We note limitations with this study. First, this was a relatively small sample ( 𝑁 = 1 8 3 ), just 25% of whom were men. Previous studies have developed normative data for health instruments from sample populations as small as 32 [21], though most commonly have over 100 participants [22, 23]. Nonetheless, a larger sample would provide greater representation across all age groups (especially those 80–89 and 90+, given the expected shift in population demographics in the coming years) and therefore better confidence in the reference value estimates reported in this study. Further, our sample was one of convenience, and therefore brings into question how well our sample represents the population of interest. Finally, the current study demonstrated 17.5% of community-dwelling older adults scored the maximum possible score of 100, which raises concerns of a ceiling effect. McHorney and Tarlov suggest that up to 15% of participants scoring at either scale extreme is acceptable [24]; and Barber-Westin et al. report up to one third of participants scoring the highest or lowest-possible scores is acceptable [25]. Recognizing this, the DEMMI was designed to measure across a broad spectrum of abilities (acutely hospitalized to healthy community dwellers) with a targeted use for clinical settings, where documenting improvements among those with excellent health is not a primary goal [26]. During the development of the DEMMI, one of the hardest items (standing on one leg with eyes closed) [11] was removed as there were no participants who could complete this item in an acutely hospitalized older population, and this item hence negatively impacted on some of the clinimetric properties of the DEMMI. The present study does not provide convincing evidence to suggest that the inclusion of this item is warranted.

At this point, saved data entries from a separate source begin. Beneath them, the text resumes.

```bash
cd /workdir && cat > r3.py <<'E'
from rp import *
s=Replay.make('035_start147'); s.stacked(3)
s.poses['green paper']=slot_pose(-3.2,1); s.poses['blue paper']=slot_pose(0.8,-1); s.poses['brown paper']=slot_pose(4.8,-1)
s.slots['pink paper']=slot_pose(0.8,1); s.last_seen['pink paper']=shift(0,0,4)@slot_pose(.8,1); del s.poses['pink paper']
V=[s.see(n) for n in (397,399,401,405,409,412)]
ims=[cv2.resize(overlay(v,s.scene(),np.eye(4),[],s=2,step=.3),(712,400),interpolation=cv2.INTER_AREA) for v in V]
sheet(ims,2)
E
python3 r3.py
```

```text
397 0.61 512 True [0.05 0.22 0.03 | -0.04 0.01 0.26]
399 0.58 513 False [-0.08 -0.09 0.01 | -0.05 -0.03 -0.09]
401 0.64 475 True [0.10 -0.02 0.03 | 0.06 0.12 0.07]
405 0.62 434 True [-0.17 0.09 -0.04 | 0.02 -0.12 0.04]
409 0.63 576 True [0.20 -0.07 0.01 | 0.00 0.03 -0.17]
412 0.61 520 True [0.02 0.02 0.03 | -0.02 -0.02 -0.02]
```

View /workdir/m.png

A strength of this study is its important contribution of reference data to the DEMMI mobility instrument, critical in its broad application to older adults across the mobility spectrum from acutely ill, and hospitalized to healthy community dwellers. Additionally, gathering data from ten different community sites in two different countries provide broader generalizability to the reference intervals provided in this study.

5. Conclusions

This study is the first to report normative data for the DEMMI and provides important reference data on community dwelling older adults for clinicians and researchers. Normative data for this instrument will improve the interpretability of DEMMI scores, giving instrument users the ability to compare individual or group scores with known scores of an age- and sex-matched population. Its applicability is broad and can be used for population health applications; annual screening for early signs of mobility decline; therapeutic goal setting; evaluation of changes in mobility during recovery; discharge planning. As the focus of healthcare continues to shift from acute to community care and preventative health approaches, the DEMMI will assist in enhancing the continuity of patient care across clinical settings.


This study was funded by the Canadian Institutes of Health Research (CIHR) Mobility in Aging Team Grant, Vincent Fairfax Churchill Fellowship, and National Health and Medical Research Council of Australia (NHMRC) Post-doctoral Research Fellowship (ID 519555). The authors are enormously grateful for the generous donation of time and support provided by Fabio Feldman, Debbie Chong, Vanessa Young, Vina Tan, Shane Belvedere, and Sarah Davenport. Thanks are also due to the ten sites and each individual for so eagerly supporting and actively participating in this study.